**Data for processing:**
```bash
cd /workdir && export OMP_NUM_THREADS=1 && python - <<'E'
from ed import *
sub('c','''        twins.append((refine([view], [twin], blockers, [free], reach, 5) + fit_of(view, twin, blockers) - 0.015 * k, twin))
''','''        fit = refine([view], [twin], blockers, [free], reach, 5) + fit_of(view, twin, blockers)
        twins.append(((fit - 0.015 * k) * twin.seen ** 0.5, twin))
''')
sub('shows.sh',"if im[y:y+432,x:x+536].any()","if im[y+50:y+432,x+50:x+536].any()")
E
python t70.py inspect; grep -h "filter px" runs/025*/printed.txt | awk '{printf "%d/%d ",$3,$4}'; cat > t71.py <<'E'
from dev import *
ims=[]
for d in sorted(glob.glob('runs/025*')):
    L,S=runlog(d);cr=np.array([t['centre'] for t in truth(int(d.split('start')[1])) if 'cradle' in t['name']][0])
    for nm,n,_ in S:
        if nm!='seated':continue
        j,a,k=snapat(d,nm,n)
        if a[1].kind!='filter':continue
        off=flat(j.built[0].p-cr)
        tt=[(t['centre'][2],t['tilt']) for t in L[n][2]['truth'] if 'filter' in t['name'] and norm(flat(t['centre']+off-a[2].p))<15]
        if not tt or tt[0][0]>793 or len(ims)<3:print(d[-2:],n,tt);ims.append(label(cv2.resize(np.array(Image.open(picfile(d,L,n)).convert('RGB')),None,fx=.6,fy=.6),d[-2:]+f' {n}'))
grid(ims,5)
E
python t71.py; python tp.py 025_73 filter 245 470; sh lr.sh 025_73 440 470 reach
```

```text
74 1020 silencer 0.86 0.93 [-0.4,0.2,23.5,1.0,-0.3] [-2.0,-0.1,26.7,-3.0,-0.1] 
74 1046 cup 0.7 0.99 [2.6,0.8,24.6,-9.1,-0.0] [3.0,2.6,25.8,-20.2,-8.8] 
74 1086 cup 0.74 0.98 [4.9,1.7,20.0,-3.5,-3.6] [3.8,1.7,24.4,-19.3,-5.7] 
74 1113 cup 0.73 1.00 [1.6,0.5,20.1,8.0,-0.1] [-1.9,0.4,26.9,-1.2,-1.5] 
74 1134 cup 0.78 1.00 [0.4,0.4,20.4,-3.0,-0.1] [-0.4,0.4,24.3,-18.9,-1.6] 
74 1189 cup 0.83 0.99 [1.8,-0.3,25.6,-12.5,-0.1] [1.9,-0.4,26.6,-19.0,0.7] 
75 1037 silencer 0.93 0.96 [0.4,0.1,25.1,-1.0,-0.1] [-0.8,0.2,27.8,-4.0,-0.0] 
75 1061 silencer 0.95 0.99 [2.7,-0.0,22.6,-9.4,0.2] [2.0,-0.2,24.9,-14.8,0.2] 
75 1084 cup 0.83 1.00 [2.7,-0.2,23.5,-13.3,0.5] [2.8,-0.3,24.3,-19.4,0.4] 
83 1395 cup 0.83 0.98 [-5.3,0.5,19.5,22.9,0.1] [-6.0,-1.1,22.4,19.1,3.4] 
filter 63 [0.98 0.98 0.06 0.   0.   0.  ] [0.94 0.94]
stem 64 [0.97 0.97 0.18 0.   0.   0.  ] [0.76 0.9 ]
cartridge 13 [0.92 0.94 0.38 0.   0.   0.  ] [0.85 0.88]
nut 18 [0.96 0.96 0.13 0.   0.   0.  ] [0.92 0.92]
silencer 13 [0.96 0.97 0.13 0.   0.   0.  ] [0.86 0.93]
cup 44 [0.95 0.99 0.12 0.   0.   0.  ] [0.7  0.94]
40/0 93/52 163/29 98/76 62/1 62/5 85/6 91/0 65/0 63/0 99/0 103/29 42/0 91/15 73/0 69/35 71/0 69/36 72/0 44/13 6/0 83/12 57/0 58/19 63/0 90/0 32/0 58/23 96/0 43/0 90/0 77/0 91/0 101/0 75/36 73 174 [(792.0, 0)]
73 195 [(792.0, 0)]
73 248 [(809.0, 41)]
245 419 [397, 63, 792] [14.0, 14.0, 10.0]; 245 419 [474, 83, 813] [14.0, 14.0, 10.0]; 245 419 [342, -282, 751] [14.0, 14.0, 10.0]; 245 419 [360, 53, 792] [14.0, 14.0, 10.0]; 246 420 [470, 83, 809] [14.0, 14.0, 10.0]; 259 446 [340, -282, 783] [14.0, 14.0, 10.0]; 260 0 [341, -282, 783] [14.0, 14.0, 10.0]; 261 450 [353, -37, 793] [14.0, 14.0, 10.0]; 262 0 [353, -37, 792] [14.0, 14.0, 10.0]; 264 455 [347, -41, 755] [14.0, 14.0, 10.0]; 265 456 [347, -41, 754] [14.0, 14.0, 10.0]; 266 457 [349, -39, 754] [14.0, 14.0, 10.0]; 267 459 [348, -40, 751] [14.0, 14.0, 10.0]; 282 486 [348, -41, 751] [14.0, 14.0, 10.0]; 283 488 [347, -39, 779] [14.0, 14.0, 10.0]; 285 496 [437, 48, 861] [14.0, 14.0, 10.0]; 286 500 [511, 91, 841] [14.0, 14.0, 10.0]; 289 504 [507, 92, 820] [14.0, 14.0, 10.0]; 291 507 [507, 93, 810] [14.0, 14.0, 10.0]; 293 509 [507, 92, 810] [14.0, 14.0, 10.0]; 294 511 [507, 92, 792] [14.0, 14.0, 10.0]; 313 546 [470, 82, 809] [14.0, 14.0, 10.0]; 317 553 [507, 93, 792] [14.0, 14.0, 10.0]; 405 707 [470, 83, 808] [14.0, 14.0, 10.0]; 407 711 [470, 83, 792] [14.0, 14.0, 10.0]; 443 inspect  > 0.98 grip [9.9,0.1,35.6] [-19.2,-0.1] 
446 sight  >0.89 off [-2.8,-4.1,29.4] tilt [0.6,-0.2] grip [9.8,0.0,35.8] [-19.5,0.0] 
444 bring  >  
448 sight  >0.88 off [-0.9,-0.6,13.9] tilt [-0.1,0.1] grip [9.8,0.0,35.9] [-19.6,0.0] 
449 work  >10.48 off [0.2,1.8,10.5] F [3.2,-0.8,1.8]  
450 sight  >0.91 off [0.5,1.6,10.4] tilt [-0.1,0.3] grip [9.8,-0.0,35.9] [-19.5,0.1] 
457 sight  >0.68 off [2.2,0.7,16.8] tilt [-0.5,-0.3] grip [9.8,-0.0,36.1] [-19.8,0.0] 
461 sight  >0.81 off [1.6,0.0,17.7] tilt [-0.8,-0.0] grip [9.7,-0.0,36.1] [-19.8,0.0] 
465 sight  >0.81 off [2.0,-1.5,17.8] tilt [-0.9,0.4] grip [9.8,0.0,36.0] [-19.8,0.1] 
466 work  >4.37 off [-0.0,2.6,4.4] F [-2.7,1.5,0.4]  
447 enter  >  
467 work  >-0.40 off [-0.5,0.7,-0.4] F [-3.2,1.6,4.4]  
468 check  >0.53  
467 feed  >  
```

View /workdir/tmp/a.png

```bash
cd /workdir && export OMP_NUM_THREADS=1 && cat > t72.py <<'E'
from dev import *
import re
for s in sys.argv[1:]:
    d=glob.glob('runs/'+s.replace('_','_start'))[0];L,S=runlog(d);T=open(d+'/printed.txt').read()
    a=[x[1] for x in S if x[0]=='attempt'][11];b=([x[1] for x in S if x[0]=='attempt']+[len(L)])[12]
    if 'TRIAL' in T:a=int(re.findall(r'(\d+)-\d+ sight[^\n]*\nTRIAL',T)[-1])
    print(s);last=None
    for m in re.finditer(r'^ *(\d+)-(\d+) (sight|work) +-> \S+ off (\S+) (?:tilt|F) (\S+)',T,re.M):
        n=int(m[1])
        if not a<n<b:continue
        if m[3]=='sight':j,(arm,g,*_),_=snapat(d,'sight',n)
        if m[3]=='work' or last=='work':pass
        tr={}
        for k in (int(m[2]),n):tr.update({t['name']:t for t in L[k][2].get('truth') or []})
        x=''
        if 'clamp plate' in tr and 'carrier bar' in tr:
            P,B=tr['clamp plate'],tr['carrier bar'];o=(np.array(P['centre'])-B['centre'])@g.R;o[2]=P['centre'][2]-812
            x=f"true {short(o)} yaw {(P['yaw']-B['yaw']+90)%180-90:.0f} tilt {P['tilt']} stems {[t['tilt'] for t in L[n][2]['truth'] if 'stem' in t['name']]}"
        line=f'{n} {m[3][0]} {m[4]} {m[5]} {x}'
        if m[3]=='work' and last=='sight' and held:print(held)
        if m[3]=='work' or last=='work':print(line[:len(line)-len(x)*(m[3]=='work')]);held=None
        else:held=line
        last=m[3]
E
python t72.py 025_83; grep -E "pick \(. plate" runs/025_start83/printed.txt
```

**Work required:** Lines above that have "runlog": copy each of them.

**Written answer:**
    L,S=runlog(d);cr=np.array([t['centre'] for t in truth(int(d.split('start')[1])) if 'cradle' in t['name']][0])
    d=glob.glob('runs/'+s.replace('_','_start'))[0];L,S=runlog(d);T=open(d+'/printed.txt').read()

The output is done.